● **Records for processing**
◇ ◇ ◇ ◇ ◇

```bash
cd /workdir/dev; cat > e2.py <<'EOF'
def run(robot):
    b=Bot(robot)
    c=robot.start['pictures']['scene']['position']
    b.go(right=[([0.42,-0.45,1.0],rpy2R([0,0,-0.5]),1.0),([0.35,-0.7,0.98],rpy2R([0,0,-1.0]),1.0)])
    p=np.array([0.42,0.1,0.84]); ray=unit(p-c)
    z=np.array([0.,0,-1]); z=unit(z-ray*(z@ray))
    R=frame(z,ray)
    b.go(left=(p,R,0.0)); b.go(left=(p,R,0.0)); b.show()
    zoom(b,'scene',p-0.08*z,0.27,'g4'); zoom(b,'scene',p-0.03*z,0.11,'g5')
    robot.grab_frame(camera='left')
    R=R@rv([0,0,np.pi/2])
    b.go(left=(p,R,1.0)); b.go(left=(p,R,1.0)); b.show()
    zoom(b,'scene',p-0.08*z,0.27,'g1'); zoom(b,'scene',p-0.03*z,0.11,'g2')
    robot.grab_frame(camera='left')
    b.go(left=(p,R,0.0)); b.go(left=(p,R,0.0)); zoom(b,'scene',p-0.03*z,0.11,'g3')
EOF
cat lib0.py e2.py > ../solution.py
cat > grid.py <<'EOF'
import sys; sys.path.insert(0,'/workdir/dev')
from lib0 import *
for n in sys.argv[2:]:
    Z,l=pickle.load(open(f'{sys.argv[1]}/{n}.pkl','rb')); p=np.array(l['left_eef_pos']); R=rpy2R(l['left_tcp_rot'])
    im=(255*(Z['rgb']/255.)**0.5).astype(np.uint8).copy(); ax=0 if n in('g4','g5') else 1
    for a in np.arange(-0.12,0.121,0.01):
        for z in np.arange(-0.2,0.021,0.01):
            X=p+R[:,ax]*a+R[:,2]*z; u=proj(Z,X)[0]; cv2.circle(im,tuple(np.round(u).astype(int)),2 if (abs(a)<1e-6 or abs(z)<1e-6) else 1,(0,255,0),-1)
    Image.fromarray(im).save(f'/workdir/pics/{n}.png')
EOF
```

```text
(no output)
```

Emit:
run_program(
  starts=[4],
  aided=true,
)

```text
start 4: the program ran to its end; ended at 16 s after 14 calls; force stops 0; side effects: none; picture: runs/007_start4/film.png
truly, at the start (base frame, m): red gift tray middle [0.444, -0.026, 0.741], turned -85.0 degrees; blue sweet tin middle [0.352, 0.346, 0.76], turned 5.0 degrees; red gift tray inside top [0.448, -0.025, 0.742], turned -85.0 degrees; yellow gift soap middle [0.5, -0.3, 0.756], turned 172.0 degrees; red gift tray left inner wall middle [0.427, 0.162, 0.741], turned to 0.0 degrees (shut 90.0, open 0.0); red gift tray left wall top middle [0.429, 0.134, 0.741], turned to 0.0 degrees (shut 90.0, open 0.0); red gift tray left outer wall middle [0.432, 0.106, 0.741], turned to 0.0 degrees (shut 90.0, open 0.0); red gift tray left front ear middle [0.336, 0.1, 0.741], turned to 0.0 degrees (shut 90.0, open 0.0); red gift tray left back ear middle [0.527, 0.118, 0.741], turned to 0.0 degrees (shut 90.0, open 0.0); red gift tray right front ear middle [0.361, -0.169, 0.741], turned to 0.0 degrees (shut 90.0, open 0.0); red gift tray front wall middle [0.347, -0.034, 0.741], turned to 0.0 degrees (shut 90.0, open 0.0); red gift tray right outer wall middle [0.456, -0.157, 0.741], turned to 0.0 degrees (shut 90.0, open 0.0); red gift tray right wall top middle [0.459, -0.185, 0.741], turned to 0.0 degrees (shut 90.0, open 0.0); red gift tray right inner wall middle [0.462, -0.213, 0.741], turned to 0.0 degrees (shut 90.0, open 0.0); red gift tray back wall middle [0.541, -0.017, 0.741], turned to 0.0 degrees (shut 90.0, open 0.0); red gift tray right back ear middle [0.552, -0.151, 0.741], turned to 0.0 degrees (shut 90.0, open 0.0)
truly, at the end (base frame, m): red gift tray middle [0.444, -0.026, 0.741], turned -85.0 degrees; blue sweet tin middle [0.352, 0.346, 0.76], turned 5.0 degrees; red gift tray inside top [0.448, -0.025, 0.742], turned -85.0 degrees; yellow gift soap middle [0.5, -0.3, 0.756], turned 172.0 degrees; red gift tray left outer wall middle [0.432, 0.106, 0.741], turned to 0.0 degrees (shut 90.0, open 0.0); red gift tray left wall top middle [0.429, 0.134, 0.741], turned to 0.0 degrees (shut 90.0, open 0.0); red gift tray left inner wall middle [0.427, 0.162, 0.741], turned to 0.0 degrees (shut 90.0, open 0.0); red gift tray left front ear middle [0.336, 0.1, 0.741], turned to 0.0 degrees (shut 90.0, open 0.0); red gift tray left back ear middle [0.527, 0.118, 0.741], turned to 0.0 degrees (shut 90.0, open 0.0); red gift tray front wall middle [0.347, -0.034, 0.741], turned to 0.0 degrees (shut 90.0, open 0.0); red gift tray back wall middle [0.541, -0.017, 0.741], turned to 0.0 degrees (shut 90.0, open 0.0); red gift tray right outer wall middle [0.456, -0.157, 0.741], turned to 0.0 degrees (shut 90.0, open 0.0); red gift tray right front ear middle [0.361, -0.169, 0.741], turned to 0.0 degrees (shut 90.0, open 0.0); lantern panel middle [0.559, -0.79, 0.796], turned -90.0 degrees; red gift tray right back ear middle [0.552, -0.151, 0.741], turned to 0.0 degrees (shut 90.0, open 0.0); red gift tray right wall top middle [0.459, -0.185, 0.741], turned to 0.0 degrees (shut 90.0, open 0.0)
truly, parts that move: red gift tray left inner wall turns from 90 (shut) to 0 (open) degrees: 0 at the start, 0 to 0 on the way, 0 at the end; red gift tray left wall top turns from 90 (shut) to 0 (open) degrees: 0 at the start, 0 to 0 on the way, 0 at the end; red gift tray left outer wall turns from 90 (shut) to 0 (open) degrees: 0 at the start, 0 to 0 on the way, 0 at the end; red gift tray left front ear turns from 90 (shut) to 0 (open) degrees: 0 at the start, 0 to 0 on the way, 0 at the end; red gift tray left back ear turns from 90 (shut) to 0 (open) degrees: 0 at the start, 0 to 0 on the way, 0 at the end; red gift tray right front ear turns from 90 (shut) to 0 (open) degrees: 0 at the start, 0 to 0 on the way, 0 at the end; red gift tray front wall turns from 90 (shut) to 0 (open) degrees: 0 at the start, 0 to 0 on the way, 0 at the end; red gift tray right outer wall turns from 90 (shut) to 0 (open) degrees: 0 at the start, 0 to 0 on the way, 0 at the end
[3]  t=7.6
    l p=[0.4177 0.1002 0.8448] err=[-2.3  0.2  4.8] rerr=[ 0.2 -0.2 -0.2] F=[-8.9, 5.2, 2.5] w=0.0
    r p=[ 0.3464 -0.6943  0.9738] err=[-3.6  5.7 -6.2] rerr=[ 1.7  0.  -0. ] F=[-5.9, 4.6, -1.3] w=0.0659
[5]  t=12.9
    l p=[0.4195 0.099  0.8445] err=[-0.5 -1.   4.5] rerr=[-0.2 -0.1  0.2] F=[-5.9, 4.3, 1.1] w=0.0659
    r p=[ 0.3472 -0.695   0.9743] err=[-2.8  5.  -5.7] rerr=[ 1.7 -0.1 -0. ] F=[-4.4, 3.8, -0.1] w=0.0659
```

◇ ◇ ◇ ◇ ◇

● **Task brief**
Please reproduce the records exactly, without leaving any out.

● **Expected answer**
```bash
cd /workdir/dev; cat > e2.py <<'EOF'
def run(robot):
    b=Bot(robot)
    c=robot.start['pictures']['scene']['position']
    b.go(right=[([0.42,-0.45,1.0],rpy2R([0,0,-0.5]),1.0),([0.35,-0.7,0.98],rpy2R([0,0,-1.0]),1.0)])
    p=np.array([0.42,0.1,0.84]); ray=unit(p-c)
    z=np.array([0.,0,-1]); z=unit(z-ray*(z@ray))
    R=frame(z,ray)
    b.go(left=(p,R,0.0)); b.go(left=(p,R,0.0)); b.show()
    zoom(b,'scene',p-0.08*z,0.27,'g4'); zoom(b,'scene',p-0.03*z,0.11,'g5')
    robot.grab_frame(camera='left')
    R=R@rv([0,0,np.pi/2])
    b.go(left=(p,R,1.0)); b.go(left=(p,R,1.0)); b.show()
    zoom(b,'scene',p-0.08*z,0.27,'g1'); zoom(b,'scene',p-0.03*z,0.11,'g2')
    robot.grab_frame(camera='left')
    b.go(left=(p,R,0.0)); b.go(left=(p,R,0.0)); zoom(b,'scene',p-0.03*z,0.11,'g3')
EOF
cat lib0.py e2.py > ../solution.py
cat > grid.py <<'EOF'
import sys; sys.path.insert(0,'/workdir/dev')
from lib0 import *
for n in sys.argv[2:]:
    Z,l=pickle.load(open(f'{sys.argv[1]}/{n}.pkl','rb')); p=np.array(l['left_eef_pos']); R=rpy2R(l['left_tcp_rot'])
    im=(255*(Z['rgb']/255.)**0.5).astype(np.uint8).copy(); ax=0 if n in('g4','g5') else 1
    for a in np.arange(-0.12,0.121,0.01):
        for z in np.arange(-0.2,0.021,0.01):
            X=p+R[:,ax]*a+R[:,2]*z; u=proj(Z,X)[0]; cv2.circle(im,tuple(np.round(u).astype(int)),2 if (abs(a)<1e-6 or abs(z)<1e-6) else 1,(0,255,0),-1)
    Image.fromarray(im).save(f'/workdir/pics/{n}.png')
EOF
```

```text
(no output)
```

Emit:
run_program(
  starts=[4],
  aided=true,
)

```text
start 4: the program ran to its end; ended at 16 s after 14 calls; force stops 0; side effects: none; picture: runs/007_start4/film.png
truly, at the start (base frame, m): red gift tray middle [0.444, -0.026, 0.741], turned -85.0 degrees; blue sweet tin middle [0.352, 0.346, 0.76], turned 5.0 degrees; red gift tray inside top [0.448, -0.025, 0.742], turned -85.0 degrees; yellow gift soap middle [0.5, -0.3, 0.756], turned 172.0 degrees; red gift tray left inner wall middle [0.427, 0.162, 0.741], turned to 0.0 degrees (shut 90.0, open 0.0); red gift tray left wall top middle [0.429, 0.134, 0.741], turned to 0.0 degrees (shut 90.0, open 0.0); red gift tray left outer wall middle [0.432, 0.106, 0.741], turned to 0.0 degrees (shut 90.0, open 0.0); red gift tray left front ear middle [0.336, 0.1, 0.741], turned to 0.0 degrees (shut 90.0, open 0.0); red gift tray left back ear middle [0.527, 0.118, 0.741], turned to 0.0 degrees (shut 90.0, open 0.0); red gift tray right front ear middle [0.361, -0.169, 0.741], turned to 0.0 degrees (shut 90.0, open 0.0); red gift tray front wall middle [0.347, -0.034, 0.741], turned to 0.0 degrees (shut 90.0, open 0.0); red gift tray right outer wall middle [0.456, -0.157, 0.741], turned to 0.0 degrees (shut 90.0, open 0.0); red gift tray right wall top middle [0.459, -0.185, 0.741], turned to 0.0 degrees (shut 90.0, open 0.0); red gift tray right inner wall middle [0.462, -0.213, 0.741], turned to 0.0 degrees (shut 90.0, open 0.0); red gift tray back wall middle [0.541, -0.017, 0.741], turned to 0.0 degrees (shut 90.0, open 0.0); red gift tray right back ear middle [0.552, -0.151, 0.741], turned to 0.0 degrees (shut 90.0, open 0.0)
truly, at the end (base frame, m): red gift tray middle [0.444, -0.026, 0.741], turned -85.0 degrees; blue sweet tin middle [0.352, 0.346, 0.76], turned 5.0 degrees; red gift tray inside top [0.448, -0.025, 0.742], turned -85.0 degrees; yellow gift soap middle [0.5, -0.3, 0.756], turned 172.0 degrees; red gift tray left outer wall middle [0.432, 0.106, 0.741], turned to 0.0 degrees (shut 90.0, open 0.0); red gift tray left wall top middle [0.429, 0.134, 0.741], turned to 0.0 degrees (shut 90.0, open 0.0); red gift tray left inner wall middle [0.427, 0.162, 0.741], turned to 0.0 degrees (shut 90.0, open 0.0); red gift tray left front ear middle [0.336, 0.1, 0.741], turned to 0.0 degrees (shut 90.0, open 0.0); red gift tray left back ear middle [0.527, 0.118, 0.741], turned to 0.0 degrees (shut 90.0, open 0.0); red gift tray front wall middle [0.347, -0.034, 0.741], turned to 0.0 degrees (shut 90.0, open 0.0); red gift tray back wall middle [0.541, -0.017, 0.741], turned to 0.0 degrees (shut 90.0, open 0.0); red gift tray right outer wall middle [0.456, -0.157, 0.741], turned to 0.0 degrees (shut 90.0, open 0.0); red gift tray right front ear middle [0.361, -0.169, 0.741], turned to 0.0 degrees (shut 90.0, open 0.0); lantern panel middle [0.559, -0.79, 0.796], turned -90.0 degrees; red gift tray right back ear middle [0.552, -0.151, 0.741], turned to 0.0 degrees (shut 90.0, open 0.0); red gift tray right wall top middle [0.459, -0.185, 0.741], turned to 0.0 degrees (shut 90.0, open 0.0)
truly, parts that move: red gift tray left inner wall turns from 90 (shut) to 0 (open) degrees: 0 at the start, 0 to 0 on the way, 0 at the end; red gift tray left wall top turns from 90 (shut) to 0 (open) degrees: 0 at the start, 0 to 0 on the way, 0 at the end; red gift tray left outer wall turns from 90 (shut) to 0 (open) degrees: 0 at the start, 0 to 0 on the way, 0 at the end; red gift tray left front ear turns from 90 (shut) to 0 (open) degrees: 0 at the start, 0 to 0 on the way, 0 at the end; red gift tray left back ear turns from 90 (shut) to 0 (open) degrees: 0 at the start, 0 to 0 on the way, 0 at the end; red gift tray right front ear turns from 90 (shut) to 0 (open) degrees: 0 at the start, 0 to 0 on the way, 0 at the end; red gift tray front wall turns from 90 (shut) to 0 (open) degrees: 0 at the start, 0 to 0 on the way, 0 at the end; red gift tray right outer wall turns from 90 (shut) to 0 (open) degrees: 0 at the start, 0 to 0 on the way, 0 at the end
[3]  t=7.6
    l p=[0.4177 0.1002 0.8448] err=[-2.3  0.2  4.8] rerr=[ 0.2 -0.2 -0.2] F=[-8.9, 5.2, 2.5] w=0.0
    r p=[ 0.3464 -0.6943  0.9738] err=[-3.6  5.7 -6.2] rerr=[ 1.7  0.  -0. ] F=[-5.9, 4.6, -1.3] w=0.0659
[5]  t=12.9
    l p=[0.4195 0.099  0.8445] err=[-0.5 -1.   4.5] rerr=[-0.2 -0.1  0.2] F=[-5.9, 4.3, 1.1] w=0.0659
    r p=[ 0.3472 -0.695   0.9743] err=[-2.8  5.  -5.7] rerr=[ 1.7 -0.1 -0. ] F=[-4.4, 3.8, -0.1] w=0.0659
```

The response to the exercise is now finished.